Katherine is an active collaborator and performer, working with emerging local composers and composer collective Kozertprojekt to promote and bring to life new Australian works. Works Katherine has premiered include Deja – for Clarinet and Saxophone Quartet; Liam Mulligan (2019), French Earl Grey – for Bass Clarinet; Christine Pan, Left On Seen – for Wind Quintet and Recorder Quartet; Christine Pan (2019), Walk Towards The Fire – Wind Quintet; Lachlan Foster, Birdsong Revisited; Gabrielle Cadenhead (2018), Etendue Numerique – for Clarinet in Bb and Electronics; Connor Hutchinson (2017) and In The Face of Agony – Sophie Van Dijk (2016).
Jasmine Mills
Jasmine-Jade Mills is a classical saxophonist who has just completed her Bachelor of Performance at Sydney Conservatorium of Music. In 2015, she graduated from the Australian Institute of Music, where she received a scholarship for a Bachelor of Classical Music.Some of her past teachers include Dr Michael Duke, Andrew Smith, Dr Benjamin Carey and Nick Russionello.

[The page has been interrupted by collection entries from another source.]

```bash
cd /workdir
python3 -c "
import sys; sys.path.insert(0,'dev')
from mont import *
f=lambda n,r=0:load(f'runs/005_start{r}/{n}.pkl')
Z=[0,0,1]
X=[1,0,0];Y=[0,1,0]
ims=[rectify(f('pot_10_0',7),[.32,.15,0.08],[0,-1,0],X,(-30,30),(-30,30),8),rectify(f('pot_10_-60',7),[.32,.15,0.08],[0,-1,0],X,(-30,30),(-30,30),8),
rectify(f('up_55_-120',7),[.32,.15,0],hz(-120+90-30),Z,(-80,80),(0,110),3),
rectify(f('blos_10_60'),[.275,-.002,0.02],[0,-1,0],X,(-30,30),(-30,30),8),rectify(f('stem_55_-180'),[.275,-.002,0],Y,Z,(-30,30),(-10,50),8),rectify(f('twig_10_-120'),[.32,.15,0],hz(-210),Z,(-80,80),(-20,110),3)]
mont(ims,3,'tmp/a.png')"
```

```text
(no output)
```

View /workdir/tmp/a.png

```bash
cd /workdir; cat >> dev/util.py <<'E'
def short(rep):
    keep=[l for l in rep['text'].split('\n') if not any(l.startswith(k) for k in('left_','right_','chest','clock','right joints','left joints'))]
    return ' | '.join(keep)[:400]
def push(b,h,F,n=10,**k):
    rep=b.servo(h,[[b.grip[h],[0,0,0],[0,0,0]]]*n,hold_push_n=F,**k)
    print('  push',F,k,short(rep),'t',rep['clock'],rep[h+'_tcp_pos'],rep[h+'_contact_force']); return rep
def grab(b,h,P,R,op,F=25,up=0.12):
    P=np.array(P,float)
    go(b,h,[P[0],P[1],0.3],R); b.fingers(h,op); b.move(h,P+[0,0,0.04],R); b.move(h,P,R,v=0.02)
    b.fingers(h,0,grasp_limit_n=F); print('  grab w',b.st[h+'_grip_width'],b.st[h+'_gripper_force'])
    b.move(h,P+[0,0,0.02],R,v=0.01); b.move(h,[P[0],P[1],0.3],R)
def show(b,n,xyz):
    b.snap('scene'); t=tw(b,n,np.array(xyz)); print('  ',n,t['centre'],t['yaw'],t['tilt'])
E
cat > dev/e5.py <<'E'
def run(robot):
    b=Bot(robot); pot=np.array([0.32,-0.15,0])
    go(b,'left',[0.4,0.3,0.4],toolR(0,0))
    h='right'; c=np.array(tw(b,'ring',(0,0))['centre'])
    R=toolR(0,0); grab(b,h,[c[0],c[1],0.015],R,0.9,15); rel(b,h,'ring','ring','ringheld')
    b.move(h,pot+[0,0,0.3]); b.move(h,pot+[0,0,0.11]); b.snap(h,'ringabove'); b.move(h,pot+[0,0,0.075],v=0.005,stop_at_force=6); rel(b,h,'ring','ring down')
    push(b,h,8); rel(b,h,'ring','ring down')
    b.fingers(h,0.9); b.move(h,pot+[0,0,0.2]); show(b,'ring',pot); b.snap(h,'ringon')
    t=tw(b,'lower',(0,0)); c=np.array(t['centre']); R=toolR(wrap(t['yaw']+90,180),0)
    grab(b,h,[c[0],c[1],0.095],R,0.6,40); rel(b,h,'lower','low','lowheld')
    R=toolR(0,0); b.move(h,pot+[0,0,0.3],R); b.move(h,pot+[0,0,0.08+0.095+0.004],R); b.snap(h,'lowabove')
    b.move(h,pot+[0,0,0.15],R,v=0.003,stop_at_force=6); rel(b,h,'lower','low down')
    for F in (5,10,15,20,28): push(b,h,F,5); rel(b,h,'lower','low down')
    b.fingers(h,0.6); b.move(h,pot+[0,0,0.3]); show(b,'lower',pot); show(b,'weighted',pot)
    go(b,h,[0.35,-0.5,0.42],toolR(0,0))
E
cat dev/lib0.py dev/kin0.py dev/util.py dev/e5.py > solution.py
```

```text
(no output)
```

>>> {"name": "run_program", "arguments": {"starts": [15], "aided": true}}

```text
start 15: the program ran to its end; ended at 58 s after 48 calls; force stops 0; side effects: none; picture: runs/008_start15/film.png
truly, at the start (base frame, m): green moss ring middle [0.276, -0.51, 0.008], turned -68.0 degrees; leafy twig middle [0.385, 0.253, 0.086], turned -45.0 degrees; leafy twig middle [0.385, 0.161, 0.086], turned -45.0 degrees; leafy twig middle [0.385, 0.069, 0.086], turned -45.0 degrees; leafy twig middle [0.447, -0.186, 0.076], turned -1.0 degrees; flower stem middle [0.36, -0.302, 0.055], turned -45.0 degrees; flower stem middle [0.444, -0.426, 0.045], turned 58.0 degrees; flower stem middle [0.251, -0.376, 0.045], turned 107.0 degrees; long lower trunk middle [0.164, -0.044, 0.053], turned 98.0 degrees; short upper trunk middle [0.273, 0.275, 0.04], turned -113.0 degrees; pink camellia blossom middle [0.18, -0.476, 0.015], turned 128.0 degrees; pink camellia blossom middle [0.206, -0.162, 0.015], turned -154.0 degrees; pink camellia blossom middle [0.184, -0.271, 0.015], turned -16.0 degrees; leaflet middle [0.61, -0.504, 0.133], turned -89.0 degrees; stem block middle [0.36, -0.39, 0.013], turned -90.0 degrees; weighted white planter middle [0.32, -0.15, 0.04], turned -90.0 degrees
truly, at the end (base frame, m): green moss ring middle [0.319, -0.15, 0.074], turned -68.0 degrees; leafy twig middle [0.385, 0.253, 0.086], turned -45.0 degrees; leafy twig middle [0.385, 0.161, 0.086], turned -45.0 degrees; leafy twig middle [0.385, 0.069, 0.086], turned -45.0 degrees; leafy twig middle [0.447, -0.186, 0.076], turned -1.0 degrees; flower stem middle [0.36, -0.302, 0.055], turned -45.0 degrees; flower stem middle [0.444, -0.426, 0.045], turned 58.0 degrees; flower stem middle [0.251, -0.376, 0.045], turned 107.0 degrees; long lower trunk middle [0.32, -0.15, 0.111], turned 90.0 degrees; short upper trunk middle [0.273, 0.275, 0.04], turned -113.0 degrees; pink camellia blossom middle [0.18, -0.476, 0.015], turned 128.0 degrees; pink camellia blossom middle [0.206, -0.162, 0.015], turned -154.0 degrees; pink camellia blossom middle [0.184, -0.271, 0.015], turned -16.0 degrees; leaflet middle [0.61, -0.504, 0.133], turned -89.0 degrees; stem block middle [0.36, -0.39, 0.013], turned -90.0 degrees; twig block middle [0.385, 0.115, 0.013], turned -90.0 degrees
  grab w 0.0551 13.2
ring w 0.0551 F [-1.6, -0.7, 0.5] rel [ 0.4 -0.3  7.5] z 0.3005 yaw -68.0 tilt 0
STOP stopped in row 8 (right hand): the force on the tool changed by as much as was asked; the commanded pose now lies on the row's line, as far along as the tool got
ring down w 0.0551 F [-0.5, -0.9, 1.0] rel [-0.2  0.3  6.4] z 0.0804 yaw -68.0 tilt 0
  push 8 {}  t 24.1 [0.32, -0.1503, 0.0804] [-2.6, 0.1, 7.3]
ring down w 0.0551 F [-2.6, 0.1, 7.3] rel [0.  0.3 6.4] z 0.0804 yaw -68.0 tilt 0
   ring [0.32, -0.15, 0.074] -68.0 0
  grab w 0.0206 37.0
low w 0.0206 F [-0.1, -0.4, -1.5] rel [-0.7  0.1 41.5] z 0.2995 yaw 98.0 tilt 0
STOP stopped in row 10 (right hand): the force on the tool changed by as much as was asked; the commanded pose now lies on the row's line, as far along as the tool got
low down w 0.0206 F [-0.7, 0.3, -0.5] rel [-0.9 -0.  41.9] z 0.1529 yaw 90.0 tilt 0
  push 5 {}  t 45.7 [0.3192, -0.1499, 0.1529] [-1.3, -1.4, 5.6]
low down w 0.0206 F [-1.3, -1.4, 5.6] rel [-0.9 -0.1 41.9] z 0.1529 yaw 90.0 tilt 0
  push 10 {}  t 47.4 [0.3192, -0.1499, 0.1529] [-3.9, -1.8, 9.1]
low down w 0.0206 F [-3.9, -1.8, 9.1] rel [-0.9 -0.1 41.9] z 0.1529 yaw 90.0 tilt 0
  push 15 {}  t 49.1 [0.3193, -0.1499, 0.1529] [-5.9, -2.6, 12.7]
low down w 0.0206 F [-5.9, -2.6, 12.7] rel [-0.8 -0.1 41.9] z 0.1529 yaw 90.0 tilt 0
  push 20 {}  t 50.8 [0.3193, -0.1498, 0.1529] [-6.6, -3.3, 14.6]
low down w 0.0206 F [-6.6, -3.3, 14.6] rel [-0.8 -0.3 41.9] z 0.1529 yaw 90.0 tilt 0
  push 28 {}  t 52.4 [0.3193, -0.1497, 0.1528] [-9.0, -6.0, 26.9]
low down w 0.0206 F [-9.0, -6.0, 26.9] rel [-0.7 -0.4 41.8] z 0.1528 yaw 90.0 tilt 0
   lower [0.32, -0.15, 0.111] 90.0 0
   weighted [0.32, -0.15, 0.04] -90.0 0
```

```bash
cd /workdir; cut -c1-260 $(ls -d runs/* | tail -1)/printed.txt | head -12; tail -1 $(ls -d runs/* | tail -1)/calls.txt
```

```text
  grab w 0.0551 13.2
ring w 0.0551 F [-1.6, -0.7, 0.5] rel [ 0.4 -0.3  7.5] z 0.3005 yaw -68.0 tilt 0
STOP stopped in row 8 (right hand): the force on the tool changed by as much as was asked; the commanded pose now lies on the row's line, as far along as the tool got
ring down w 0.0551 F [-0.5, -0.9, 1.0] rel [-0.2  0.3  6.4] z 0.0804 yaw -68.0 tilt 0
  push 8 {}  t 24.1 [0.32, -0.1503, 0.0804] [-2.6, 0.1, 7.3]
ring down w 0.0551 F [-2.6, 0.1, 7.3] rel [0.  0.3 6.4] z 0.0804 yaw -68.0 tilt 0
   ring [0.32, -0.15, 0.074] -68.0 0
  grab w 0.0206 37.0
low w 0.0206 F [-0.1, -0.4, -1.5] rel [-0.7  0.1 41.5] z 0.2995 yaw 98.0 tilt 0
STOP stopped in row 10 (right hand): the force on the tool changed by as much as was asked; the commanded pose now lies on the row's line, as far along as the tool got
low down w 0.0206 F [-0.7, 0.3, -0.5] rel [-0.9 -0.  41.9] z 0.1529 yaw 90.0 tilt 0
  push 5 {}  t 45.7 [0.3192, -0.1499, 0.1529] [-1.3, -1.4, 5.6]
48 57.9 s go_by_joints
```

In June 2018, Jasmine premiered a new concerto for Alto Saxophone and Wind Orchestra titled “Rapture” by Joshua Winestock, with the Sydney University Wind Orchestra. As part of the Sydney Conservatorium Saxophone Orchestra, Jasmine went on tour to Canberra to perform at the National Portrait Gallery. Other tours she has participated on this year include the “Kurt Weill Inclusion Project” tour to Wollongong, and the Sydney Conservatorium Modern Music Ensemble tour to Newcastle. Earlier in 2018, Jasmine performed with the ‘Coil Saxophone quartet’ in a masterclass with Sabine Meyer and the Alliage Quintett as part of Musica Viva.
In 2019, Jasmine went on tour with the Sydney Conservatorium Wind Symphony to Spain, and worked with Claude Delangle and Vincent David at the University of Gap saxophone academy in France.